I'm a 46 years old black female married with two children age 26 and 18. I was first diagnosed with Lupus (SLE - systemic lupus erythematosus) in 1995. It all started with a throat infection and joint pains that lasted for several weeks. My doctor referred me to the hospital to see a rheumatologist and I mentioned that my mum had lupus. A test was carried out and it was confirmed within two weeks that I had SLE. I suffered with mild symptoms such as hair loss, fever achy joints and fatigue for years but was blessed as I only had to take mild pain medication and was able to maintain an active lifestyle and a full time job.
In November 1998 I was prescribed Warfin for my sticky blood. I'm not sure if this was the start of things to come, or that I just ignored the warning signs I was getting - especially the stress at work. The feeling of unwell, joint & muscles pains ("A lesson I would never forget"). In February 1999, I had a treacherous flare-up and was admitted to hospital with suspected pneumonia, after a week in hospital and with my rheumatologist Doctor away on holiday, I progressively got worse. I developed inflammation of the lining of the lungs (pleuritis) and of the heart (pericarditis) and lung cloth (pulmonary embolus) resulting in five weeks in hospital. I was sent home on 20mg Prednisone a day and 100mg Azathioprine. After seven months at home I returned to work in September 1999. I stopped taking the Azathioprine because it did not agree with me, and was able to reduce my dose to 7.5mg Prednisone along with 400mg Plaguenil and 600gm Lodine. I slowed down quite considerably being a lot weaker. I knew I had to make a drastic change to my lifestyle.
In September 2000 I was admitted to hospital with a haemorrhage I had to have five and a half pints of blood transfused and a week later a major operation. I know that I had put my family through a lot recently but this one was a shock to them, not knowing if I was going to pull through - but the almighty had other plans for me.
I experienced the up and downside of this disease and after what I went through I know the importance of having someone you can relate to especially from your own ethnic background with the same illness. In November 2001 I attended a contact training course and have received numerous phone calls for support especially from black women who find it very hard to talk about and to deal with this illness.
I suffer mostly with joint pain in the knee and shoulders, muscle weakness in the hands, stiffness and vasculitis (inflammation of small blood vessels). This makes simple chores like dressing and undressing, combing my hair, lifting an empty saucepan, taking the milk out of the fridge and opening cans an effort, pulling the duvet cover over you is like wrestling with a polar bear. I no longer go shopping on my own, walking tires me out, the shop doors feel a ton to open, carrying the slightest purchase feels like lead - the list is endless. People only see the outside but when you have Lupus it's what going on the inside that matters.
This illness can bring a family closer or can be devastating to some.

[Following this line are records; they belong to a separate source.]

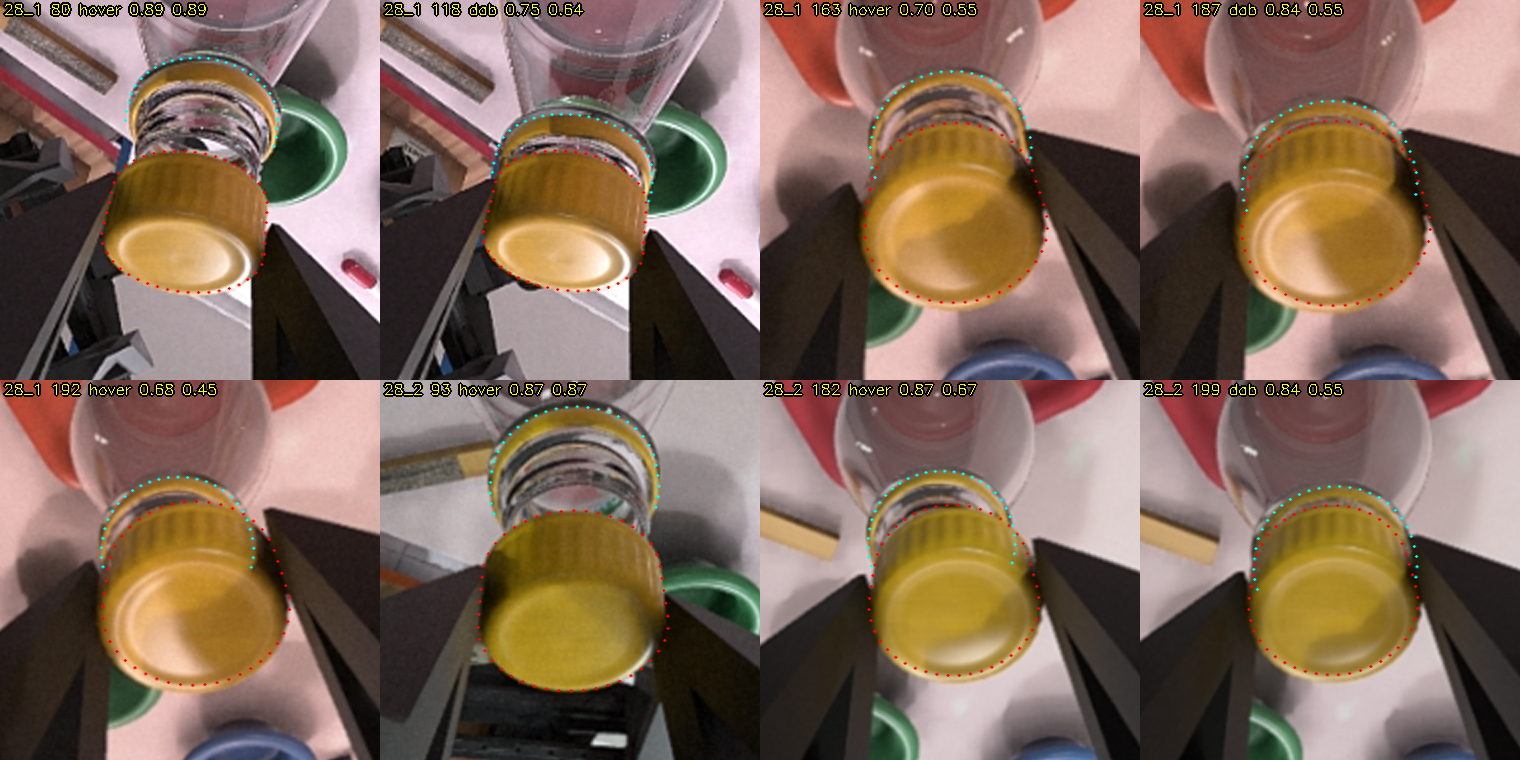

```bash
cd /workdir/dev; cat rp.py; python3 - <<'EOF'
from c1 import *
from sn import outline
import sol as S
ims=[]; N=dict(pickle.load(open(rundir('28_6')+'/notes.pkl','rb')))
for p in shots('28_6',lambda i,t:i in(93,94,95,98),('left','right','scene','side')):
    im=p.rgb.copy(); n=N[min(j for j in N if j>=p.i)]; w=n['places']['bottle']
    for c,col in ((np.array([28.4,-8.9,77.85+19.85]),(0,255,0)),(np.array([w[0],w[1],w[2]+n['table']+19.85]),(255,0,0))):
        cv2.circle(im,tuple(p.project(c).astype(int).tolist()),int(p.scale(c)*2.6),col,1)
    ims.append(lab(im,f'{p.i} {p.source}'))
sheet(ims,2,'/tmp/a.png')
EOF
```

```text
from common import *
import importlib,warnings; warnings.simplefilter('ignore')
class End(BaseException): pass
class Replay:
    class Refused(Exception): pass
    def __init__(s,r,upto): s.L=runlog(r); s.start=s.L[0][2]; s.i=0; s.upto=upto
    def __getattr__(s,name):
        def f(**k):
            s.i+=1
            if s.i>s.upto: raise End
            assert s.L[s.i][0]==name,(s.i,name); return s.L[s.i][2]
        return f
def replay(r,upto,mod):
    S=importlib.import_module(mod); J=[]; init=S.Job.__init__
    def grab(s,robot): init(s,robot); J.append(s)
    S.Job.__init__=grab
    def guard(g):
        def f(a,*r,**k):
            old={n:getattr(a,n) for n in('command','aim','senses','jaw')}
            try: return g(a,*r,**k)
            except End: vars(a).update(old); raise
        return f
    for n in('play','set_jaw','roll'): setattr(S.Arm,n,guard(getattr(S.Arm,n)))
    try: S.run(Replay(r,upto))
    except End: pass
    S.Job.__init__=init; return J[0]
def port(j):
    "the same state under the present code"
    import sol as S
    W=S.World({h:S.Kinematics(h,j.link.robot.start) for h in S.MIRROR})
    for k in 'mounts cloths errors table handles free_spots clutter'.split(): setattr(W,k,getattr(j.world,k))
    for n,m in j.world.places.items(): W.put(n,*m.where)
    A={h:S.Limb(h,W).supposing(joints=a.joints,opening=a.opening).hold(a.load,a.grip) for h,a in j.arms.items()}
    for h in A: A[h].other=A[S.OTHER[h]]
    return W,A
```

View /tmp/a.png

Family members have to help you deal with your plight as the illness effects your social/family life, you can't make forward plans. My family is my rock. My husband does almost everything for me; from cooking, hovering and tidying up. My daughter no longer lives at home but we are very close and she is there for me 24-7. My son is a treasure; he is well-adjusted teenager and will help his dad and me with also anything. My mum is my tower of strength because as a lupus sufferer she knows exactly how I'm feeling and my sister is a wonderful friend. With any disease you get to know who your friends are and who is there for you. Some people find it very hard to accept your situation because with Lupus you look very healthy. I'm blessed to have unconditional love and support from my family and friends - not everyone is in this fortunate position.
I had to reduce my working hours from 35 to 20 hours. Work keeps me busy which is good as it takes my mind off being sick and I hate sitting around feeling sorry for myself. It is important for my mental health to still have something to get up for in the morning. I work at Middlesex University with a team of lively, good humoured supportive colleagues who are sympathetic to my health needs - which is comforting, they know and understand my good days and bad ones. My manager even took the time out to learn about Lupus and encouraged me to do a Lupus Awareness event at Tottenham & Enfield Campus with the consent and help of the Health Advisor Services. This was very successful; I was also amazed at how many people know someone with Lupus.
This is a troubling disease, to say the least. I still have to take Prednisolone, Plaguenil, Etodolac, Warfarin and recently Methotrexate plus the painkillers. This illness has helped me to put things into perspective. Health and family is number one, dealing with the pain is hard enough and I no longer care about what used to matter. I go with the flow and hope for the best. Laughter and slowing down to appreciate the small things in life are important to me now and always will be.
To sum it up, a positive attitude, prayers and having faith in the almighty healing powers .I wish that one day we will have a cure or a reason why.